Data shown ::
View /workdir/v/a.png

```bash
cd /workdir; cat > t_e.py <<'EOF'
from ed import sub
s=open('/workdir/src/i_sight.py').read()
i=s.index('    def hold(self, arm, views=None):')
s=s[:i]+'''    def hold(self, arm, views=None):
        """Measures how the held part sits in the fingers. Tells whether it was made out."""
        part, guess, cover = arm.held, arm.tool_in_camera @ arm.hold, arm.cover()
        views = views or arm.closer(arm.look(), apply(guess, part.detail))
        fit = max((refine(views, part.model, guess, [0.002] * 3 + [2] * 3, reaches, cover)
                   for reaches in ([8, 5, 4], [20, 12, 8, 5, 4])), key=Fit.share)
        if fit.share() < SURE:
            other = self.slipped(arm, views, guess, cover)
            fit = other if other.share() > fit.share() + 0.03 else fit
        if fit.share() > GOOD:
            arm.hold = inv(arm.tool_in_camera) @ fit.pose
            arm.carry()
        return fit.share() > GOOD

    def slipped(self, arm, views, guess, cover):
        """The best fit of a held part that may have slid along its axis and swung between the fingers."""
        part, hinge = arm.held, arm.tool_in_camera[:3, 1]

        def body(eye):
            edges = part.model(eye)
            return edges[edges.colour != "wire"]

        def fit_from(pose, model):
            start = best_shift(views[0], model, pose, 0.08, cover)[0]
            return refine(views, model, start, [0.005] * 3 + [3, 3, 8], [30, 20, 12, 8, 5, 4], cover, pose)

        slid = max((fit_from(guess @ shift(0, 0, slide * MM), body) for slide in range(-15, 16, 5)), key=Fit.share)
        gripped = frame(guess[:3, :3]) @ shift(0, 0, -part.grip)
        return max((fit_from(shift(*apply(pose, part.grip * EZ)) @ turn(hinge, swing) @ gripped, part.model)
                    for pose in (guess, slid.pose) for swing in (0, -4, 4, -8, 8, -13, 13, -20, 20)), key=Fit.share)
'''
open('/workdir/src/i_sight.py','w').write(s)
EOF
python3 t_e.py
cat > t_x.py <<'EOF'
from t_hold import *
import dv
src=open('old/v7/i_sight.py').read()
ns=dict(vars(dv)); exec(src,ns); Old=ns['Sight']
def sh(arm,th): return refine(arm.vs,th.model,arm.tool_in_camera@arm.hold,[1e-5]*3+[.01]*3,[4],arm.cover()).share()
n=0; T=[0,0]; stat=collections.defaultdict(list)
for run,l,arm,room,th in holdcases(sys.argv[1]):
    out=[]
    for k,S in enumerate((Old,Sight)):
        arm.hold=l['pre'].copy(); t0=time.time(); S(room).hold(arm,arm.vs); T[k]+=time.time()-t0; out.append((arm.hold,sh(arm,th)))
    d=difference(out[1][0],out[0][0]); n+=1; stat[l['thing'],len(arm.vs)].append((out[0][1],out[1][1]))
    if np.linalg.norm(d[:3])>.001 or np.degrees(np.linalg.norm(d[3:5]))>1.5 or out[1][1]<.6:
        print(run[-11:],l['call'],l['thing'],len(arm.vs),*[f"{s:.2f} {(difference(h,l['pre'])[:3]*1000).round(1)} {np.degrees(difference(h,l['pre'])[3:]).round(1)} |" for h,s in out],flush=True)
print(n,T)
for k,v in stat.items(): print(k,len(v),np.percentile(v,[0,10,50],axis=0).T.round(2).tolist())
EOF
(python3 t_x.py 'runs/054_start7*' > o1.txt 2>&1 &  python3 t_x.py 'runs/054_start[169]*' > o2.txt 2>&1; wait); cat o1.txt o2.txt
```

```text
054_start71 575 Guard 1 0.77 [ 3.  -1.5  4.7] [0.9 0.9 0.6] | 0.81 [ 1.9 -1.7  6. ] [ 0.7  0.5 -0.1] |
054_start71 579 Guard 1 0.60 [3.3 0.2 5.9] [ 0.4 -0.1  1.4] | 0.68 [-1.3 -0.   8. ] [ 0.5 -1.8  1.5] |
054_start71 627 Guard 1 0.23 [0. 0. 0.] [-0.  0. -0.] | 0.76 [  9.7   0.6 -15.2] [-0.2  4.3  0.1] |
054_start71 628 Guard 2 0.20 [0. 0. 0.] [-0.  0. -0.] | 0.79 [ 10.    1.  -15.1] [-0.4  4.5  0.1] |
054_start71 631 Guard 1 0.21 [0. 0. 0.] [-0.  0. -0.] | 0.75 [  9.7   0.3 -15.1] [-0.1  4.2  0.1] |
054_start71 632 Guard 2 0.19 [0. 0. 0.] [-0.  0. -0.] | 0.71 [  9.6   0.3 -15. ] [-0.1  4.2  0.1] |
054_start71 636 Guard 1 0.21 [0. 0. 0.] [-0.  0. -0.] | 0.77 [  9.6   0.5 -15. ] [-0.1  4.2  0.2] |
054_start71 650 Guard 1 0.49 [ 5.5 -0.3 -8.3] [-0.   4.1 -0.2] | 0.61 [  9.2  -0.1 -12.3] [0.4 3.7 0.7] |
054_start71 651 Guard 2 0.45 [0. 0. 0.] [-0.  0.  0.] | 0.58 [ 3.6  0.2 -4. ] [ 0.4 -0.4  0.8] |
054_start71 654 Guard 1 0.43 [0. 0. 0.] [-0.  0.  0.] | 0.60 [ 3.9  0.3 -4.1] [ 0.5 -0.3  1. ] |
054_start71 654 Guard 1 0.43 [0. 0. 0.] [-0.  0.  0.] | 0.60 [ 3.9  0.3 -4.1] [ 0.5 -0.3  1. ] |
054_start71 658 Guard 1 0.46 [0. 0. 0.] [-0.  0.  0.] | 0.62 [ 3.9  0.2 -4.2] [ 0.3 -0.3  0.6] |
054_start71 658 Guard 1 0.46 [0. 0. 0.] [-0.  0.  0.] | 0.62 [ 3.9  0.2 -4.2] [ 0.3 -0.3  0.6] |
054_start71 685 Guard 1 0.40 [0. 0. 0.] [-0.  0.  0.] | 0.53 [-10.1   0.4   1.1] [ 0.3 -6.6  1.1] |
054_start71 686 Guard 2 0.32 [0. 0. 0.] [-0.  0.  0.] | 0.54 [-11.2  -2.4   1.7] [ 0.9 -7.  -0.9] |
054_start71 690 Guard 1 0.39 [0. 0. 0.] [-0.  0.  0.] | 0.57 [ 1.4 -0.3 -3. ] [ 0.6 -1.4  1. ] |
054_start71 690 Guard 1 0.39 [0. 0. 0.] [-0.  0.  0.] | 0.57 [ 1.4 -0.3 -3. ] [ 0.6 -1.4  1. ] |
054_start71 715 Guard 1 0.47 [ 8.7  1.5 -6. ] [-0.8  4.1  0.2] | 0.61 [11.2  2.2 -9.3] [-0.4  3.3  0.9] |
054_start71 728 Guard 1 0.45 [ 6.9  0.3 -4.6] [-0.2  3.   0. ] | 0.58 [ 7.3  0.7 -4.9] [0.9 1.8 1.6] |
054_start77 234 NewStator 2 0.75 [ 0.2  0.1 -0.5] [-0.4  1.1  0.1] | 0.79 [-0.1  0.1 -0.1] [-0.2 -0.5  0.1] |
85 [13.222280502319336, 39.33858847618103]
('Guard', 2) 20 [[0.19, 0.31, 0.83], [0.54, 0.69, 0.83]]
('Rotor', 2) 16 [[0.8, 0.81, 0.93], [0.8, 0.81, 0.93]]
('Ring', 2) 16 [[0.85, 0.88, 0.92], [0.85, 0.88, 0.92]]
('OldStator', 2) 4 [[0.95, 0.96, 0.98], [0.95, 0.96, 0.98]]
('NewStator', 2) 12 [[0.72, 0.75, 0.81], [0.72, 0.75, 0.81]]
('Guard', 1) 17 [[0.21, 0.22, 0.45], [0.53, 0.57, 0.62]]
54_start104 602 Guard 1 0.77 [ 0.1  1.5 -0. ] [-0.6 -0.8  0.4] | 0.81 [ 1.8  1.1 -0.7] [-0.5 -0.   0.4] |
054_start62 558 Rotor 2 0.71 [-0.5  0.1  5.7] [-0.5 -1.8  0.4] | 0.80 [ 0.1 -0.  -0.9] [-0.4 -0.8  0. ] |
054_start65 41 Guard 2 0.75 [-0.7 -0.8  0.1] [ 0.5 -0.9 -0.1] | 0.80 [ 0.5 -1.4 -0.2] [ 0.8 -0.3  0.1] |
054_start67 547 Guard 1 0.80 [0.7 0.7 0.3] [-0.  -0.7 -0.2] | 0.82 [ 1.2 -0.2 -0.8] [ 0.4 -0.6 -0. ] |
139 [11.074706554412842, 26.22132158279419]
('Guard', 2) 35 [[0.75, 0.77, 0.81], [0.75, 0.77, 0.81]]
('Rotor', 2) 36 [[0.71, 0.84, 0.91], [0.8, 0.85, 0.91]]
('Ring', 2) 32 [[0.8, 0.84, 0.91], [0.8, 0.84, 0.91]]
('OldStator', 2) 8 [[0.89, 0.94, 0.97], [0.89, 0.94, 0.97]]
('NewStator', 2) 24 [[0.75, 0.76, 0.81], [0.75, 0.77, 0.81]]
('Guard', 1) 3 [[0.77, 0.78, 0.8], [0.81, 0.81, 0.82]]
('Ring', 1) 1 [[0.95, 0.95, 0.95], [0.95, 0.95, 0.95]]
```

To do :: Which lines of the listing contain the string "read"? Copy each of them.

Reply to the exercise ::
s=open('/workdir/src/i_sight.py').read()
src=open('old/v7/i_sight.py').read()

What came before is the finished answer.